Abstract

Hemophilia A (factor VIII deficiency) and Hemophilia B (factor IX deficiency) are the most common and serious congenital coagulation disorders. Accurate diagnosis is important and essential for effective management. A definitive diagnosis depends on factor assay to demonstrate the presence of factor VIII or factor IX. Bleeding should be treated with factor replacement therapy at the earliest moment possible, preferably within two hours from the onset of symptoms. In spite of improvements in hemophilia therapy, arthropathy remains as a significant clinical problem. Based on numerous recommendations, a major goal of hemophilia therapy is to prevent any joint disease, and prophylaxis is superior to on-demand therapy in delaying or preventing the development of hemophilic arthropathy. Prophylaxis is the administration of clotting factors at regular intervals to prevent bleeding. Currently the most commonly suggested protocol for prophylaxis is the infusion of 25~40 IU/kg of clotting factor concentrates three times a week for those with hemophilia A and twice a week for those with hemophilia B. The management of patients who have inhibitory antibodies against factor VIII or IX remains challenging.
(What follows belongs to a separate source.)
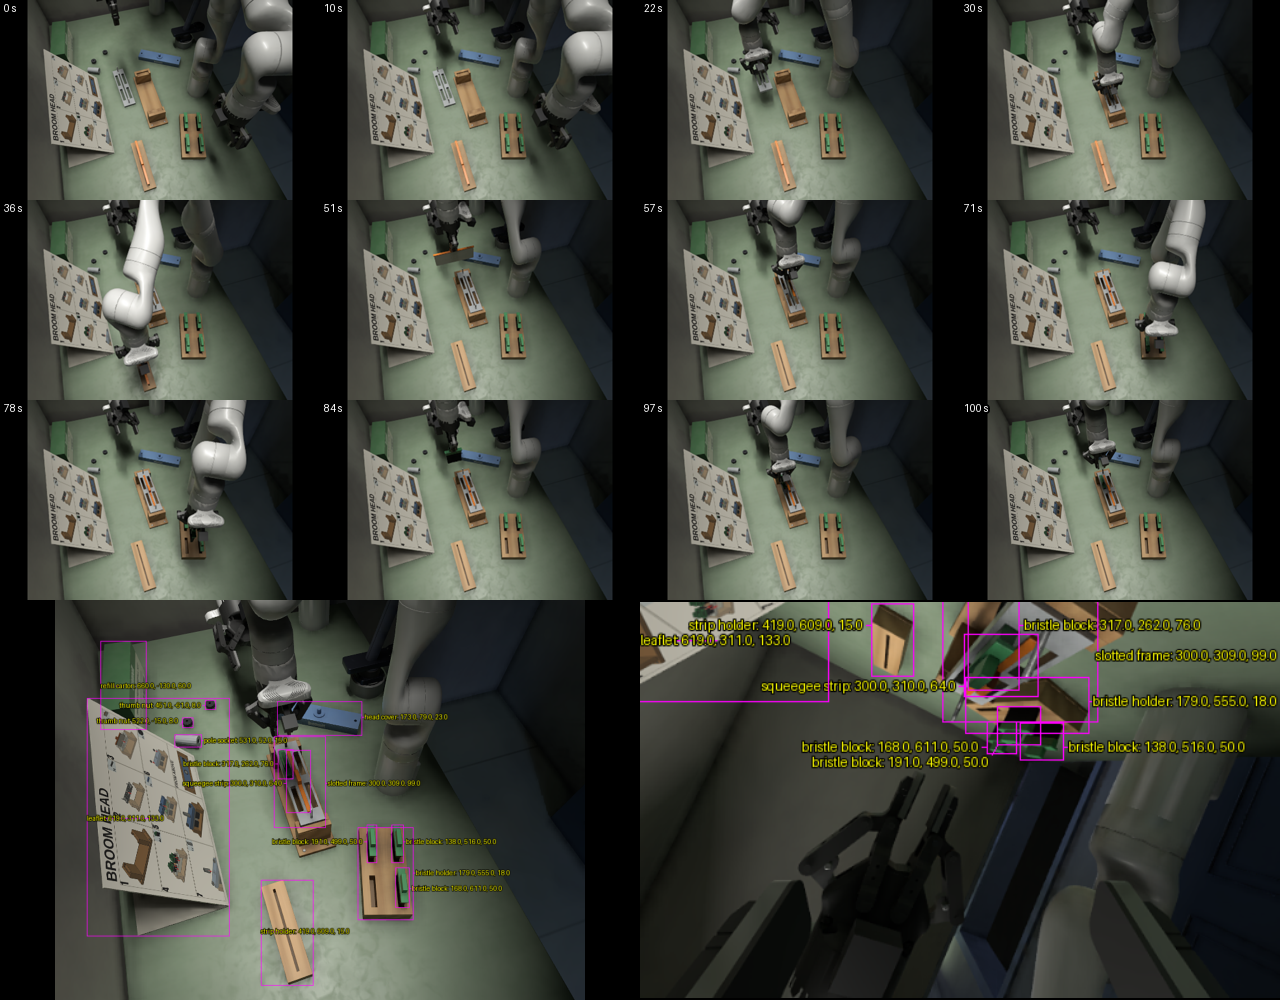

About 10~15% of hemophilia A patients and 1~3% of hemophilia B patients may develop persistent inhibitors rendering treatments with factor concentrates difficult. Alternative agents for hemophilia inhibitor patients include bypassing agents, such as recom-binant factor VIIa and prothrombin complex concentrates. Ultimately, immune tolerance induction to eradicate the inhibitor is desired.